Liam Anderson

No. 50 – Miami Dolphins
- Position: Linebacker
- Roster status: Practice squad

Personal information
- Born: April 30, 2000 (age 26) Flanders, New Jersey, U.S.
- Listed height: 6 ft 3 in (1.91 m)
- Listed weight: 230 lb (104 kg)

Career information
- High school: Mount Olive (Mount Olive Township, New Jersey)
- College: Holy Cross (2018–2022)
- NFL draft: 2023: undrafted

Career history
- Indianapolis Colts (2023–2024); Cincinnati Bengals (2025)*; Miami Dolphins (2026–present);
- * Offseason or practice squad member only

Career NFL statistics as of Week 2, 2026
- Games played: 5
- Tackles: 1
- Stats at Pro Football Reference

= Liam Anderson (American football) =

American football player (born 2000)

Liam Anderson (born April 30, 2000) is an American professional football linebacker for the Miami Dolphins of the National Football League (NFL).
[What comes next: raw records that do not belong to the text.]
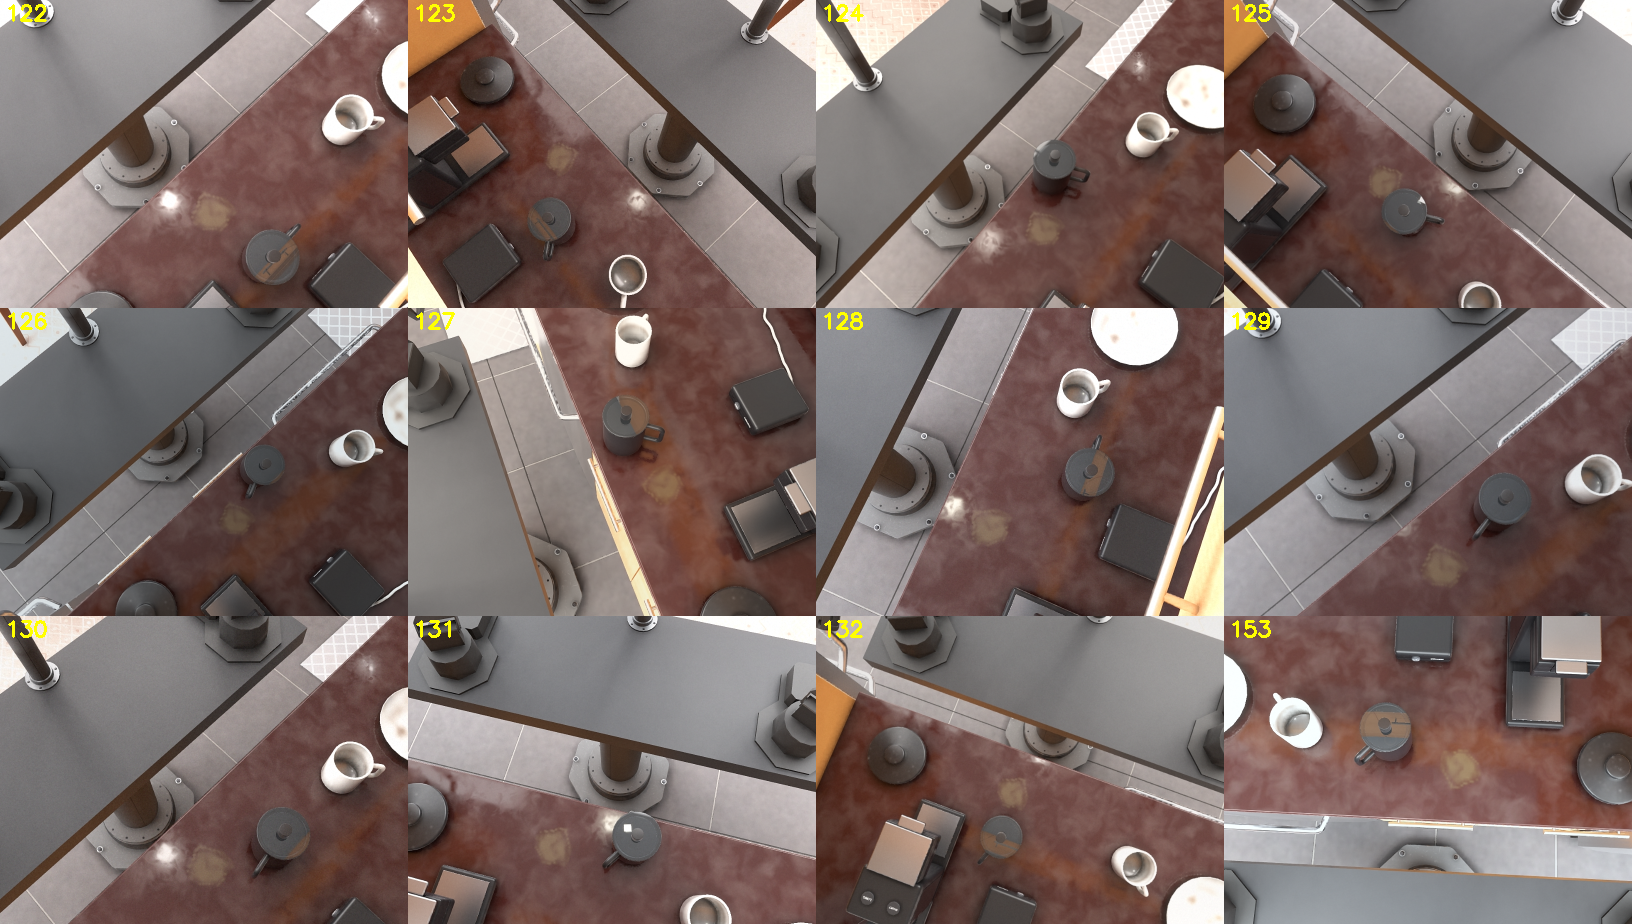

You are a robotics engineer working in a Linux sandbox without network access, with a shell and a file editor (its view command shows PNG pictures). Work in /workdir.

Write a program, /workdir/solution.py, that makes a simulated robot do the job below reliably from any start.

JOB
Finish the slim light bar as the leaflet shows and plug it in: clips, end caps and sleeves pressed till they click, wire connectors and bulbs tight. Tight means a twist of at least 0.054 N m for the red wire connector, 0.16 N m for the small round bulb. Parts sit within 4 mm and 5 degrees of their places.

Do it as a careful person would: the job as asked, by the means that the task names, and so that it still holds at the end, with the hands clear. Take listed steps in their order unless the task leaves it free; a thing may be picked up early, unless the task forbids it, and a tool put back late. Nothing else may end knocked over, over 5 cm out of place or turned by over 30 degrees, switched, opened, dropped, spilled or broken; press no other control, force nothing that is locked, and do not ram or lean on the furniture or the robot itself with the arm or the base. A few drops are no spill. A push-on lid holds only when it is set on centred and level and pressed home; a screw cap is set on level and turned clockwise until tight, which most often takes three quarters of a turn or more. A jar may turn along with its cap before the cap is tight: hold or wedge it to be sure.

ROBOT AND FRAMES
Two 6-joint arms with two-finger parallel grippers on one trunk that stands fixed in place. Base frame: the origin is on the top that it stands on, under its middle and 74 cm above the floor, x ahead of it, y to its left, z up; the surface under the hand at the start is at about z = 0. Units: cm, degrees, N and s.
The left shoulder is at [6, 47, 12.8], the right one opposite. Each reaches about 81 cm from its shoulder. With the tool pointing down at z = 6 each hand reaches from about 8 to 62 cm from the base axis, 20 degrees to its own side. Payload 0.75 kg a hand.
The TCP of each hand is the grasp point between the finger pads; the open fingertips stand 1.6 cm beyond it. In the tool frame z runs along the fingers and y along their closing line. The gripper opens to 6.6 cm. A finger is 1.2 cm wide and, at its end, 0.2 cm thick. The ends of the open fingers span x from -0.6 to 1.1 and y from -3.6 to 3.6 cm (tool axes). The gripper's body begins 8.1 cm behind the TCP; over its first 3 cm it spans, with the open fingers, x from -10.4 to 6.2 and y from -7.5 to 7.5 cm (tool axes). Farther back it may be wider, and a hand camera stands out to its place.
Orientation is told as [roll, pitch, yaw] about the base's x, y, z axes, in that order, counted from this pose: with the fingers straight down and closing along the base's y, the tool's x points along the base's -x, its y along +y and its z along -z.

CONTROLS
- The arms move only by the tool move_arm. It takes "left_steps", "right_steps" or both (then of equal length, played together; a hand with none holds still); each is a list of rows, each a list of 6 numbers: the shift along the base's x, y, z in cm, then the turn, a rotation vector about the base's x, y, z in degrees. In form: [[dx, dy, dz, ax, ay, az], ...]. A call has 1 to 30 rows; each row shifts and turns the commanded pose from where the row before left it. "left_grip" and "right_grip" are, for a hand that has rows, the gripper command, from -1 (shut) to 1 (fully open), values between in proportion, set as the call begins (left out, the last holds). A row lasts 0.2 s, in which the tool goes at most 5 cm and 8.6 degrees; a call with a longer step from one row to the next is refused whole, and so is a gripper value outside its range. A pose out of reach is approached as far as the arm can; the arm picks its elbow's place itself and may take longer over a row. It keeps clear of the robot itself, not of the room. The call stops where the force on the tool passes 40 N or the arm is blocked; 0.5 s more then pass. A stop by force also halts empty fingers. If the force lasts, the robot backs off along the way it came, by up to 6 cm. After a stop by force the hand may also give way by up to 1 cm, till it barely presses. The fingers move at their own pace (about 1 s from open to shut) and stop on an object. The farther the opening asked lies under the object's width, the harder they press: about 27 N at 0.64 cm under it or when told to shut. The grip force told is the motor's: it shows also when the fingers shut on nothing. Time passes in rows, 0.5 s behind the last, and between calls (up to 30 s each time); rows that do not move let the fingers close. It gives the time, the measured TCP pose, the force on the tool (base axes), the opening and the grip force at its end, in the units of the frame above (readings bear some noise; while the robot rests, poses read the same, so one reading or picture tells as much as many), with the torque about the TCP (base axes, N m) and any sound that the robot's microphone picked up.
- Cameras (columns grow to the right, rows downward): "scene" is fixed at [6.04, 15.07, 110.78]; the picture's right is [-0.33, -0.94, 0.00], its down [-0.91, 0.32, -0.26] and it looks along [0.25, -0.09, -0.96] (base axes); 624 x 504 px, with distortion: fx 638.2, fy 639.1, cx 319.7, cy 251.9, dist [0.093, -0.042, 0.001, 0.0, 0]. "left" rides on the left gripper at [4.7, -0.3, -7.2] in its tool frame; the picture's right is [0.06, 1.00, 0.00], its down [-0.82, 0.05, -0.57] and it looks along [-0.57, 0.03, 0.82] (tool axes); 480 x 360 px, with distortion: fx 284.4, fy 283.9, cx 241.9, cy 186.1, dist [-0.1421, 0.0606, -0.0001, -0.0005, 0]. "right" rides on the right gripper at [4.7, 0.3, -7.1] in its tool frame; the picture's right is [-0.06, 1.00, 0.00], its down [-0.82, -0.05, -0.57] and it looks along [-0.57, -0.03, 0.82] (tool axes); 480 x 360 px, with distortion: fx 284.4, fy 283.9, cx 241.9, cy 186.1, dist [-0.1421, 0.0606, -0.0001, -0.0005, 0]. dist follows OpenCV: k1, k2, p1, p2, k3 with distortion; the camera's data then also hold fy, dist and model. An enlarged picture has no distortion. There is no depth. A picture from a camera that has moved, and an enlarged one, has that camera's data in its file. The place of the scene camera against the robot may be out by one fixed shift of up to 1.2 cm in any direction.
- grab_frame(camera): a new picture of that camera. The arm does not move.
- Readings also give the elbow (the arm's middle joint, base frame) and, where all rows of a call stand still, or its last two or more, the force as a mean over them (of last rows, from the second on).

He played college football for the Holy Cross Crusaders. He was signed by the Indianapolis Colts of the National Football League (NFL) as an undrafted free agent in 2023.

==Early life==
Raised in the Flanders section of Mount Olive Township, New Jersey, Anderson attended Mount Olive High School where he threw for 3,220 yards and rushed for another 1,686 yards totaling 52 total touchdowns. Anderson committed to play college football for the Holy Cross Crusaders.

==College career==
In Anderson's five years at Holy Cross, he notched 232 tackles, 14.5 sacks, and six interceptions.

==Professional career==

Pre-draft measurables
| Height | Weight | Arm length | Hand span | Wingspan | 40-yard dash | 20-yard shuttle | Three-cone drill | Vertical jump | Broad jump | Bench press |
| 6 ft 2+7⁄8 in (1.90 m) | 226 lb (103 kg) | 29+1⁄4 in (0.74 m) | 9+1⁄4 in (0.23 m) | 5 ft 10+1⁄2 in (1.79 m) | 4.55 s | 4.35 s | 7.12 s | 33.5 in (0.85 m) | 10 ft 8 in (3.25 m) | 20 reps |
All values from Pro Day

===Indianapolis Colts===
After not being selected in the 2023 NFL draft, Anderson signed with the Indianapolis Colts of the National Football League (NFL) as an undrafted free agent. Anderson was released during final roster cuts, but he signed to the team's practice squad one day later. On December 30, 2023, ahead of the Colts week 17 matchup, Anderson was elevated to the active roster. One day later, Anderson made his NFL debut in week seventeen versus the Las Vegas Raiders, where he played eight total snaps.

On January 8, 2024, Anderson signed a reserve/future contract with the Colts. He was waived on August 27, and re-signed to the practice squad. He was promoted to the active roster on November 16. He was waived on November 30 and re-signed to the practice squad four days later. He signed a reserve/future contract with Indianapolis on January 6, 2025. Anderson was waived/injured on August 8. After reverting to injured reserve, he was waived by the Colts with an injury settlement on August 14.

===Cincinnati Bengals===
On October 30, 2025, Anderson signed with the Cincinnati Bengals' practice squad. He signed a reserve/future contract with Cincinnati on January 5, 2026.

On August 30, 2026, Anderson was waived by the Bengals as part of final roster cuts.

===Miami Dolphins===
On September 1, 2026, Anderson signed with the Miami Dolphins practice squad. On September 19, he was signed to the active roster and waived two days later and re-signed to the practice squad.